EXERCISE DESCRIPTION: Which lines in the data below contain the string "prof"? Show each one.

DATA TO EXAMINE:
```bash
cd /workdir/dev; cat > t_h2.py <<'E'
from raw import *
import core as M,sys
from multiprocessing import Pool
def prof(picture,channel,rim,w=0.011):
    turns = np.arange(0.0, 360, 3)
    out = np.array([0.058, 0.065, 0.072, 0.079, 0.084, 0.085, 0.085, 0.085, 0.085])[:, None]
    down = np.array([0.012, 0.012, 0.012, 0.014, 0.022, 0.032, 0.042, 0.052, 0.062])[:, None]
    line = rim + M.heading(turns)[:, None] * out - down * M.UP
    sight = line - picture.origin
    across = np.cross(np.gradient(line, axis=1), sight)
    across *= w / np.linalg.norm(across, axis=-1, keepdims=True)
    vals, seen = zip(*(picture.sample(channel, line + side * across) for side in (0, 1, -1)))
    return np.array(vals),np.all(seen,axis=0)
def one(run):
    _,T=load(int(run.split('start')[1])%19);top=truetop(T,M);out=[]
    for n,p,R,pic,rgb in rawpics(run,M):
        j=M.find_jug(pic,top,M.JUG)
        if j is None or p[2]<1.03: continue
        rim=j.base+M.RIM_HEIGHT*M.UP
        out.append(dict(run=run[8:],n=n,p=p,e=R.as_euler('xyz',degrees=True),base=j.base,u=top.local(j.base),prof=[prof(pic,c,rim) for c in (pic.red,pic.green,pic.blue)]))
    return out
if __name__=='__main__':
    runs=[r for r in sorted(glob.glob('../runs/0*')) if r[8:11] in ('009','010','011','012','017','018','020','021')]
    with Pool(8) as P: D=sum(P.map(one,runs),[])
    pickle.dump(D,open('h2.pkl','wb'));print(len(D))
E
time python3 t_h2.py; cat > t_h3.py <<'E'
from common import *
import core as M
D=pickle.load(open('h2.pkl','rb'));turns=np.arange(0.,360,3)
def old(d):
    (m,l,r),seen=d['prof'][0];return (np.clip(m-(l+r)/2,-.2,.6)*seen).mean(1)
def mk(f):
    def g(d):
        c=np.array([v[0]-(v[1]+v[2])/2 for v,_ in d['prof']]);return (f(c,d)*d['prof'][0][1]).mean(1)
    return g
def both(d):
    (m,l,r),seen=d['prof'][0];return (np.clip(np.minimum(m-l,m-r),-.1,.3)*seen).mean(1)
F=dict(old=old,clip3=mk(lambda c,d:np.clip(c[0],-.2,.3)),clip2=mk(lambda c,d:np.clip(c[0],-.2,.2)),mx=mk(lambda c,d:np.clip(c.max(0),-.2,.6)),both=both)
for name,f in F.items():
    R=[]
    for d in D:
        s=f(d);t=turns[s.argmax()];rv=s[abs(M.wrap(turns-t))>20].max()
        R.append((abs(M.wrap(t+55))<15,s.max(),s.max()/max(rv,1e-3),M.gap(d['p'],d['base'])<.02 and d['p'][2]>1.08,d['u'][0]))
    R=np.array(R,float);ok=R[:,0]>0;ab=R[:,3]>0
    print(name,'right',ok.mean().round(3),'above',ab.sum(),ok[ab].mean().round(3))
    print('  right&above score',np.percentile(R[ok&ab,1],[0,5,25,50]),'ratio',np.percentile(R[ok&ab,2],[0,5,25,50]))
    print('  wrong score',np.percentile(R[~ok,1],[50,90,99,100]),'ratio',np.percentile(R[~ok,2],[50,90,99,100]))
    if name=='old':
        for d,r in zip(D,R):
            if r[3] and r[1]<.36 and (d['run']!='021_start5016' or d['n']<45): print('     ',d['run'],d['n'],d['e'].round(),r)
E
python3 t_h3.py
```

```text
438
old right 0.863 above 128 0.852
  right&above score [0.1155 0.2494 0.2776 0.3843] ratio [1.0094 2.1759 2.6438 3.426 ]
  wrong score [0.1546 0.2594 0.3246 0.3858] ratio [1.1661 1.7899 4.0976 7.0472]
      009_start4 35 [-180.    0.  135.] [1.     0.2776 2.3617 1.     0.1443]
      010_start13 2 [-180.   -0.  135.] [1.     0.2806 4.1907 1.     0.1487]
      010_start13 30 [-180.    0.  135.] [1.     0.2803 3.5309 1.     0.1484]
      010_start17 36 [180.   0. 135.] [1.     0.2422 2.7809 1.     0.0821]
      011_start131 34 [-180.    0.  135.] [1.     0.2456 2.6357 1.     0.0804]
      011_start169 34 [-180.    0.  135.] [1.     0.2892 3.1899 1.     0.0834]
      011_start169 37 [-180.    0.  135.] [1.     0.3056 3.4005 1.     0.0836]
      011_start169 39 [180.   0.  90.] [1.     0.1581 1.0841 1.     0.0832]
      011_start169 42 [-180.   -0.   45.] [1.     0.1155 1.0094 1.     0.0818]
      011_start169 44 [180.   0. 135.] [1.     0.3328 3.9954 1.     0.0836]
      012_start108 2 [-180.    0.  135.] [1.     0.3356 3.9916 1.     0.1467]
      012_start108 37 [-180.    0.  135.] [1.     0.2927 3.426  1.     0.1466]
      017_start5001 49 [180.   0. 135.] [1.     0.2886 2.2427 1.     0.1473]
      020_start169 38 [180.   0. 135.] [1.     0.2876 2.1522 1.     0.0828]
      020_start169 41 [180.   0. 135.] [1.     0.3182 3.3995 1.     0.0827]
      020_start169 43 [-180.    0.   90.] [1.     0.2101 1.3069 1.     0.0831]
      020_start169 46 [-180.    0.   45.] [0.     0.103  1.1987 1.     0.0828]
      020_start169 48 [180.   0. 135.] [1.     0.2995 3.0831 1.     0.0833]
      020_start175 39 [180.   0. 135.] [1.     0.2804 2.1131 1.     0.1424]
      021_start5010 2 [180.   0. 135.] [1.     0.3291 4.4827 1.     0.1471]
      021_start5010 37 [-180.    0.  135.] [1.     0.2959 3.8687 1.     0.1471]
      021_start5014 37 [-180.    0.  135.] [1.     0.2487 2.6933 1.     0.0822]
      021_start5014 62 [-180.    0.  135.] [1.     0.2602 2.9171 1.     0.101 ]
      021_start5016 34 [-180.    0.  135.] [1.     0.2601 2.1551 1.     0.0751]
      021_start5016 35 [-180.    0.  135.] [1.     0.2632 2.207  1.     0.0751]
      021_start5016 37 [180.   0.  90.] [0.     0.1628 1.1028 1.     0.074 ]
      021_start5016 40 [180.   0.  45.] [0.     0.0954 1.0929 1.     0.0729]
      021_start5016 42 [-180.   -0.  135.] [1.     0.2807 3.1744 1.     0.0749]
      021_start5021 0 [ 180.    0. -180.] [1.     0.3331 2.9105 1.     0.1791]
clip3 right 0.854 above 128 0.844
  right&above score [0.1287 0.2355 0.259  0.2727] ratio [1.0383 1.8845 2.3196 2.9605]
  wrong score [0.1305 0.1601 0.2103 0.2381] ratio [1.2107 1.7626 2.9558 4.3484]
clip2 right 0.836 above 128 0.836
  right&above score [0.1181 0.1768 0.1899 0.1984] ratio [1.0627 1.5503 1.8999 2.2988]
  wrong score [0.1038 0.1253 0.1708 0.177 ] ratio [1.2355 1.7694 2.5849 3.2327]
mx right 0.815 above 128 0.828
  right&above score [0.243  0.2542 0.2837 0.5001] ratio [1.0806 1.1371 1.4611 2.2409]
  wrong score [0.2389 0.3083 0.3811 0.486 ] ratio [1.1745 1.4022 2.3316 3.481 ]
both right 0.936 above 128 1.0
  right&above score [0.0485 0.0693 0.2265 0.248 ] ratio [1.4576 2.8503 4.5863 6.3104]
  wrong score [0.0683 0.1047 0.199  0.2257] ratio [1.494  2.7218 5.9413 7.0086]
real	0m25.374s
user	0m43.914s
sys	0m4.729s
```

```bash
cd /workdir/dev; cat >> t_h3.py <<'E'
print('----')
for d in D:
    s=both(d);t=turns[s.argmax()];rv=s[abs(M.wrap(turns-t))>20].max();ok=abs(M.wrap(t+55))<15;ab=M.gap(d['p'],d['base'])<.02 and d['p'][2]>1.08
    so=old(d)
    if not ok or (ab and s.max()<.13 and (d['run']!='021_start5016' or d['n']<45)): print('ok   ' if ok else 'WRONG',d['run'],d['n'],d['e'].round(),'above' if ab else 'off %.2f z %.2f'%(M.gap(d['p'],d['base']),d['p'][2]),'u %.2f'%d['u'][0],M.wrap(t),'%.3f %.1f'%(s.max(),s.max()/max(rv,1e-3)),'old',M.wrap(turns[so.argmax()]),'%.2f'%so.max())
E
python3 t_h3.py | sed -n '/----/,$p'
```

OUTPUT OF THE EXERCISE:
def prof(picture,channel,rim,w=0.011):
        out.append(dict(run=run[8:],n=n,p=p,e=R.as_euler('xyz',degrees=True),base=j.base,u=top.local(j.base),prof=[prof(pic,c,rim) for c in (pic.red,pic.green,pic.blue)]))
    (m,l,r),seen=d['prof'][0];return (np.clip(m-(l+r)/2,-.2,.6)*seen).mean(1)
        c=np.array([v[0]-(v[1]+v[2])/2 for v,_ in d['prof']]);return (f(c,d)*d['prof'][0][1]).mean(1)
    (m,l,r),seen=d['prof'][0];return (np.clip(np.minimum(m-l,m-r),-.1,.3)*seen).mean(1)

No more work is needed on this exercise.